How to create a successful ecosystem for your IoT project? Episode 6 - Choosing your network
How to create a successful ecosystem for your IoT project? Episode 6 - Choosing your network
IoT connectivity is at the crossroads of all the points in the IoT ecosystem. IoT devices cannot operate as intended without a reliable network connection, but more importantly, efficient and interoperable connectivity solutions are key to harness the rapidly growing data flux and ensure full control over smart data streams which, in turn, can give your project the edge it needs to surpass other market solutions.
Sensors, gateways, routers, applications, platforms and other systems have different requirements in terms of connectivity options based on their power consumption, range and bandwidth consumption. Options are numerous and range from Wi-Fi, Bluetooth, Cellular (3G/4G and 5G) or Low-Power Wide Area Networks (LTE-M, NB-IoT, EC-GSM, LoRaWAN, Sigfox and other). So amongst these offerings, how do you choose a good network connectivity solution for your project?
That’s the question we asked Barbara Pareglio, Executive Director for Connectivity for Aviation and Drones at GSMA, for this sixth episode of our series « How to create a successful ecosystem for your IoT project? ».
Barbara, in a few words, can you explain the mission of GSMA?
GSMA is a not-for-profit organization that represents the mobile industry as a whole. Our members are the majority of mobile operators – we have more than 750 mobile operators – but we also have people from the broader mobile ecosystem, including handset and device makers, software companies, equipment providers and internet companies, as well as organizations in adjacent industry sectors. We bring together about a 1000+ members that we represent via industry Initiatives, working groups and industry advocacy initiatives. More specifically, GSMA is working in the domain of Machine-to-Machine (M2M) and Internet of Things (IoT). We started more than 10 years ago and focused on certain areas such as utility and technology. But lately the main focus has been on the Low Power Wide Area and 5G for the Internet of things in many industries (automotive, manufacturing, aviation and drones).

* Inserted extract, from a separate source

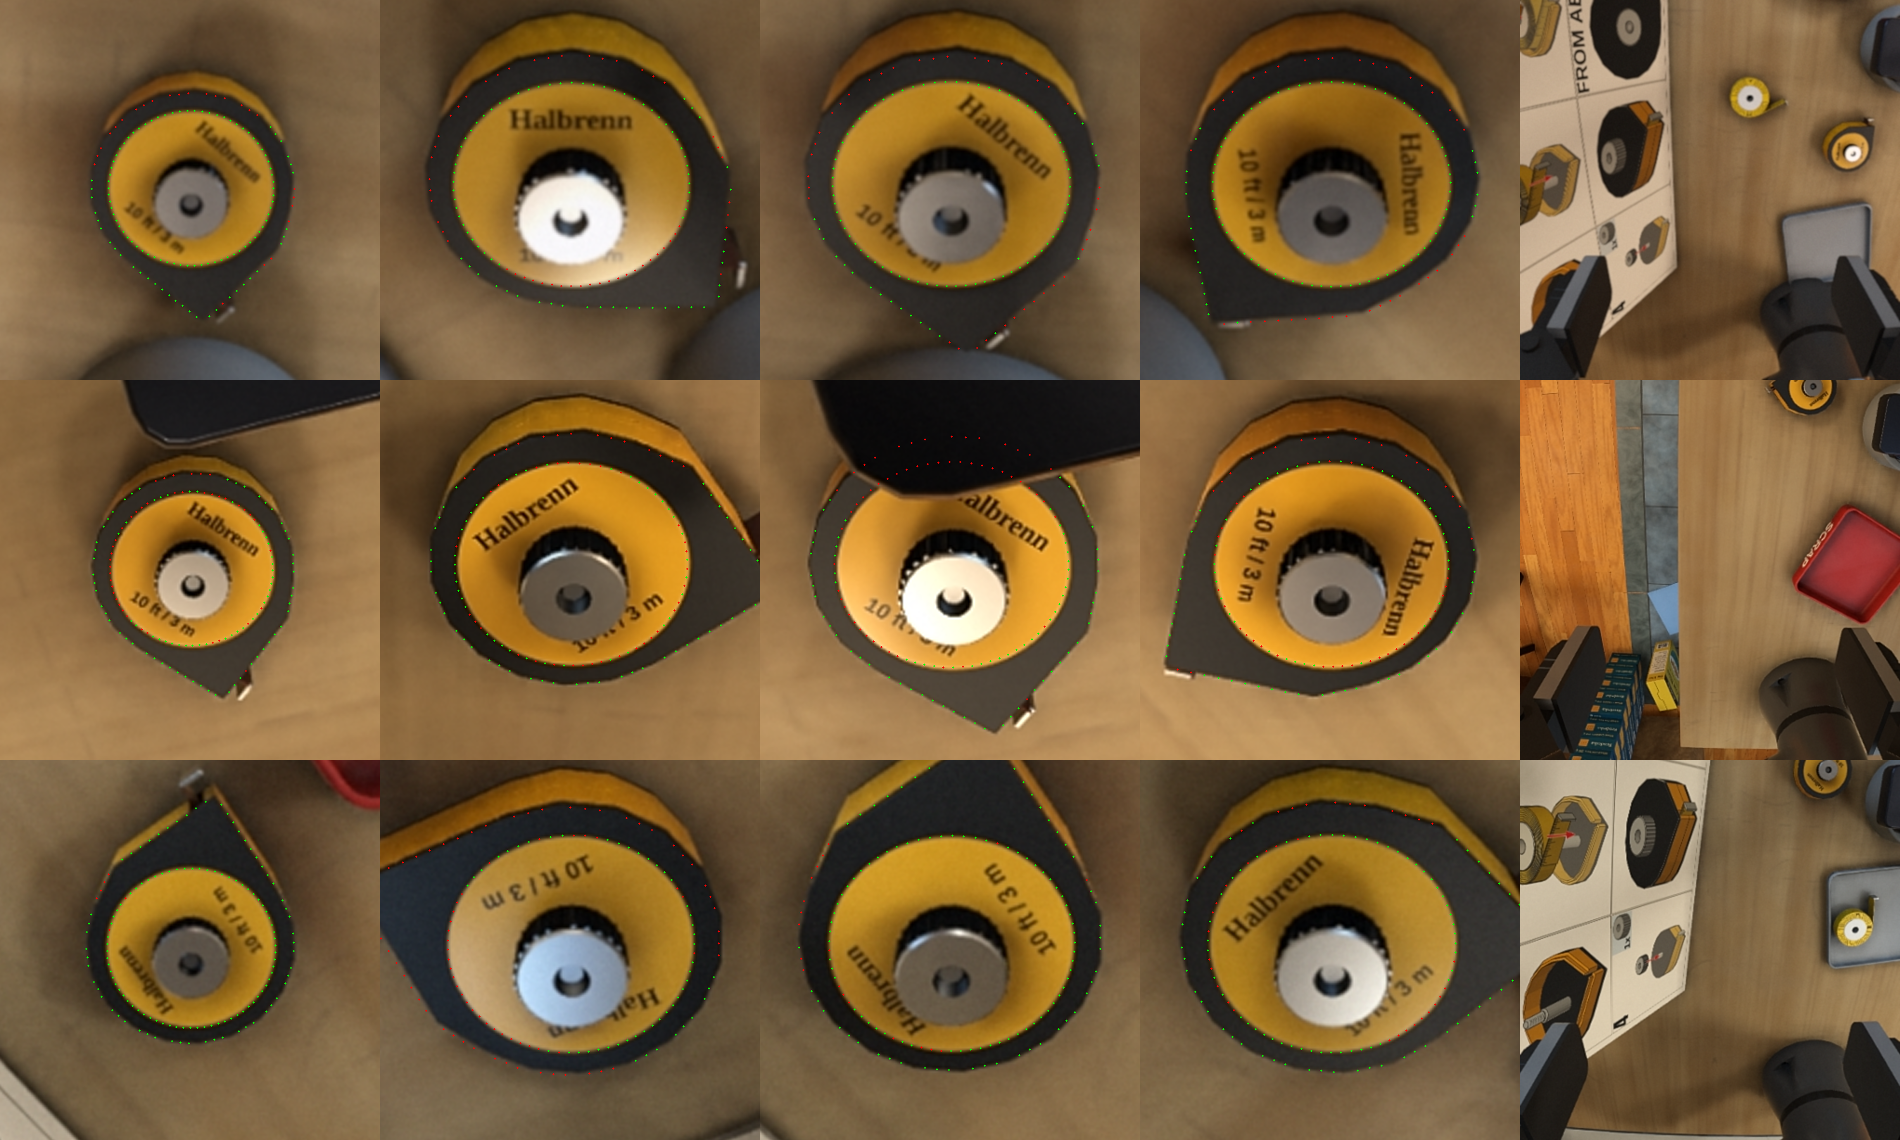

We work with mobile operators and stakeholders but we also work closely with IoT start-ups and companies who want to use or implement networks for their IoT projects. For them we have created what we call the Mobile IoT innovator as a way to get close to them, understand what are their issues and have an open conversation. During the last few years we’ve had a lot of events within our Mobile World Congresses, which address start-up needs, helping them to use modules and networks in the best and most efficient way. We have also created online guides that explain how to set up certain features on the modules, also some guides to understand the technology and how it can be used.
In a nutshell, we help companies and organization understand what is at stake when they want to set up mobile connectivity and how we can —together with the ecosystem— create services that are interoperable, scalable and that can be used anywhere.
How do you approach the subject when someone comes to see you to choose the best network?
A while ago, we conducted a survey with GSMA to understand what was the main stimulus to use IoT. For 65% of the respondents —more than 1000 enterprises— the main driver was the digital transformation, but for a lot of them, it was a top down push from the management. This is never a good way. Well, IoT might be the answer but first you need to understand what is the problem you are trying to solve, where is that problem and if and how IoT can address these issues.
So, if someone comes to me saying, “I want to do something with IoT”, I would start by asking more detailed questions. What is the problem? Not the solution, the problem! Sometimes the solution can be very simple and doesn’t even involve connectivity! Say, you want to measure the temperature in a room, which solution would you choose? Do you need to install a complete measuring system and send the info to the cloud to access it from anywhere? Or do you just need a simple thermometer? It’s the same with anything. If you don’t know the problem, you can’t solve it.
Once we understand the problem, we can expand on it and think about where we want to go and how to measure it. You’ll have to set up some KPI’s for yourself in order to understand which solution can help. Starting from where most of your cost comes from to where it will actually be going. Is your problem related to energy waste, or an item lost in your supply chain? Can you make savings or reduce this cost with the help of IoT, thanks to a real time inventory for example?
Then think about what you want to achieve in the long term. And only then you can start thinking about what is the best solution for you to be able to price it.
Some people have already started to experiment with some connectivity and are overwhelmed because it’s difficult to navigate the differences of the solutions. You can test all of the solutions you want, but you can only work out which one is best for your purpose and for the long term.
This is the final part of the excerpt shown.